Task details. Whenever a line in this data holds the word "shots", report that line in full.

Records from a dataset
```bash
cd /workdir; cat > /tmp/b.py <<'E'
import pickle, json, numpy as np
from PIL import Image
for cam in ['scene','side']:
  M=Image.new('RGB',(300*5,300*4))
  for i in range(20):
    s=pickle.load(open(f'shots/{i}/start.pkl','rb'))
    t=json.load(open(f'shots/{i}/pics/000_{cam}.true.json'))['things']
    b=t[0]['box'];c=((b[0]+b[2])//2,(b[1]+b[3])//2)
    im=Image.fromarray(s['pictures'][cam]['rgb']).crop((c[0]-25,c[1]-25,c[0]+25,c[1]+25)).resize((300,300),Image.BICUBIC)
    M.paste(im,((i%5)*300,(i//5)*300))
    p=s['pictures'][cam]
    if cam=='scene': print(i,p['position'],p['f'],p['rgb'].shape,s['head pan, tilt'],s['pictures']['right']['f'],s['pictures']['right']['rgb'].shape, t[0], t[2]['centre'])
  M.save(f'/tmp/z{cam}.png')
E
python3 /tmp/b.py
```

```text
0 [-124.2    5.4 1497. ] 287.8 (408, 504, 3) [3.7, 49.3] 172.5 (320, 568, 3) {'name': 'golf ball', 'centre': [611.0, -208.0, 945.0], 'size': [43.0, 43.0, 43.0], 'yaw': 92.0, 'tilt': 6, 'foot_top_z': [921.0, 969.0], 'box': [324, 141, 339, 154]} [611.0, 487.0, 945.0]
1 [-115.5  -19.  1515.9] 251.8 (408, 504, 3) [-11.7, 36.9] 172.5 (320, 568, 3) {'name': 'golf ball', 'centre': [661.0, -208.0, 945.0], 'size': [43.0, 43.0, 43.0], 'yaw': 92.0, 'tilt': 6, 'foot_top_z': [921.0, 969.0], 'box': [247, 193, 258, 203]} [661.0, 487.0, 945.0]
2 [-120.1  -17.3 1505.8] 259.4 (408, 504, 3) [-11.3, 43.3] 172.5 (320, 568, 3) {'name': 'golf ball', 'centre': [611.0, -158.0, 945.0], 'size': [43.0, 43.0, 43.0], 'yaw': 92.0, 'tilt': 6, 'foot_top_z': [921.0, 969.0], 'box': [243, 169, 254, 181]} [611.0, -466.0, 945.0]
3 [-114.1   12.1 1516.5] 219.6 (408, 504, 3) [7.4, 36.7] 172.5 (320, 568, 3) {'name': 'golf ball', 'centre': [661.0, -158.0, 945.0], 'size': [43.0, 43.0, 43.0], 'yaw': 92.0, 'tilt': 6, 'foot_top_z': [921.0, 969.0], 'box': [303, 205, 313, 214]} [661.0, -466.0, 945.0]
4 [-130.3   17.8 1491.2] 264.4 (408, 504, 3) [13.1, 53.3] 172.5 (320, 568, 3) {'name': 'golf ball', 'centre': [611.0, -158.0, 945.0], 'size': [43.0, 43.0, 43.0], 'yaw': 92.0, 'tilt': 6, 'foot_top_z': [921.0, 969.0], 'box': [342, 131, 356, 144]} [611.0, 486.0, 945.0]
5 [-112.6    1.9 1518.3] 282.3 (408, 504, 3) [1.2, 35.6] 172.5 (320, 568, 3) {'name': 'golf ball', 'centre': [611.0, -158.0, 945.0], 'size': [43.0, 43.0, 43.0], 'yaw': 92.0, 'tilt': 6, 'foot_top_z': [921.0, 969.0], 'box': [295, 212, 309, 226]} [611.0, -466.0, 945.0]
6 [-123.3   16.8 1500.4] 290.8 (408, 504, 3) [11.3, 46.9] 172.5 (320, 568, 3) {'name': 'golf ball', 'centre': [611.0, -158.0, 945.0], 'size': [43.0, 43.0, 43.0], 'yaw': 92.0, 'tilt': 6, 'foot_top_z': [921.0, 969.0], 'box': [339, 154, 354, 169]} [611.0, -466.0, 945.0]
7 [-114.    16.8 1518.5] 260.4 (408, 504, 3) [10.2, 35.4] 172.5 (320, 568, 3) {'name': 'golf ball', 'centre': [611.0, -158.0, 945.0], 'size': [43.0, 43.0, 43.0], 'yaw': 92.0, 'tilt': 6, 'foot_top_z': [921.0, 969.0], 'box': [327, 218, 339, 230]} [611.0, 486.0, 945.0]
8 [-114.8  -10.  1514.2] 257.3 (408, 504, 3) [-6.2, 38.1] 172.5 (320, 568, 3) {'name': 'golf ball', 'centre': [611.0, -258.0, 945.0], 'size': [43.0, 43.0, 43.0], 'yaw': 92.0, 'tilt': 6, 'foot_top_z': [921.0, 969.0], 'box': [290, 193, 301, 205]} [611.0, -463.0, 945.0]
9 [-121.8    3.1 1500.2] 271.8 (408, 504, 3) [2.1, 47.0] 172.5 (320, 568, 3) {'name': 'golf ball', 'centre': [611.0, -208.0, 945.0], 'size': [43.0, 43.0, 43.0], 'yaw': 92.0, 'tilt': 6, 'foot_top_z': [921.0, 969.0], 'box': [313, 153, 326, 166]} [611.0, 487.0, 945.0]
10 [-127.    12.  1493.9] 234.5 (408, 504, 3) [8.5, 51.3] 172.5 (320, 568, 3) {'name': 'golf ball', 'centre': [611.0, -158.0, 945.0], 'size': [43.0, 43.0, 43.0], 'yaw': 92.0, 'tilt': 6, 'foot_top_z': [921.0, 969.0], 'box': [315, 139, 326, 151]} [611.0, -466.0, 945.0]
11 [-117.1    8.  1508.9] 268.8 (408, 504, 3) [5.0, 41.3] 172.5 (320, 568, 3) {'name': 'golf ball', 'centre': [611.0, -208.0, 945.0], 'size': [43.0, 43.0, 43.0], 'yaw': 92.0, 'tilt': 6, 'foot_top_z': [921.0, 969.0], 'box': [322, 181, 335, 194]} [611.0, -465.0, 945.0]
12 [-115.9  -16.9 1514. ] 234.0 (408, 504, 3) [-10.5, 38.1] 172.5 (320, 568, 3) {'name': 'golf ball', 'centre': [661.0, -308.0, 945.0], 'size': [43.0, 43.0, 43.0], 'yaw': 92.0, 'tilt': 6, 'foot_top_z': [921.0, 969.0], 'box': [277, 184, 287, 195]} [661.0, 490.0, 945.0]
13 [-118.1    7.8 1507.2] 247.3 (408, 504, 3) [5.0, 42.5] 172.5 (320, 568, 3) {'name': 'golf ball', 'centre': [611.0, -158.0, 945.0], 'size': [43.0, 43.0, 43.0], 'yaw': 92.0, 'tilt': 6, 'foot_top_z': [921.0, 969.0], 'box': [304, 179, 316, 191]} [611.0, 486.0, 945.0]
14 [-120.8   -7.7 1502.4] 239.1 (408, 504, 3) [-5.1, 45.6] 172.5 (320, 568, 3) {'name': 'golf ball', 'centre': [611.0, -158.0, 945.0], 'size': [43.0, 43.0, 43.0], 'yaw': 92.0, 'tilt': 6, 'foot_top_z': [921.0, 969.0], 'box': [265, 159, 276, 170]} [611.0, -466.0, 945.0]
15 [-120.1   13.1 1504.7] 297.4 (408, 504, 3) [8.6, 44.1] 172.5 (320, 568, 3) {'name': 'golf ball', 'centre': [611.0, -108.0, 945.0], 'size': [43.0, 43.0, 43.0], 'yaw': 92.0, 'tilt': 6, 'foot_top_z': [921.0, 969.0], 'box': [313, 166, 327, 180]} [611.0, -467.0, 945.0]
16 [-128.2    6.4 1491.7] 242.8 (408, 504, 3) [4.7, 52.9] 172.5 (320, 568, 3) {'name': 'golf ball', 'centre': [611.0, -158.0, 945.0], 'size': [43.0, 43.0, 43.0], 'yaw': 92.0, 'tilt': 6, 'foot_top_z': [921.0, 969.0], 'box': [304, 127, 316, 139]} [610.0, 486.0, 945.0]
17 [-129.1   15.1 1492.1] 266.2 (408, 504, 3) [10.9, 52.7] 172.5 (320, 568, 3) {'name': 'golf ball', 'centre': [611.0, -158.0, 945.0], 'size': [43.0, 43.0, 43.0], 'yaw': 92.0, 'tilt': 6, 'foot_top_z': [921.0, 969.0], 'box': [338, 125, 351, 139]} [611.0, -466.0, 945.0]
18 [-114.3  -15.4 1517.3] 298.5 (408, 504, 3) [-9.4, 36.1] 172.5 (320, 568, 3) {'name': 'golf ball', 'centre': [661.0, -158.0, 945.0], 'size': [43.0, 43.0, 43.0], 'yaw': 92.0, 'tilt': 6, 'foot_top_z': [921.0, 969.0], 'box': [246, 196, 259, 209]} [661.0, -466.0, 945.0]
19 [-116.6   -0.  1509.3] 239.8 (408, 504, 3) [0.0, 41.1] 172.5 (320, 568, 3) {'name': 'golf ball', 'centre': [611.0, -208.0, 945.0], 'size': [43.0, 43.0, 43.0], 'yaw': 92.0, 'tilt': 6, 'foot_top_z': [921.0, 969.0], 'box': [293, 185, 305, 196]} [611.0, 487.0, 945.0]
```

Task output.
    s=pickle.load(open(f'shots/{i}/start.pkl','rb'))
    t=json.load(open(f'shots/{i}/pics/000_{cam}.true.json'))['things']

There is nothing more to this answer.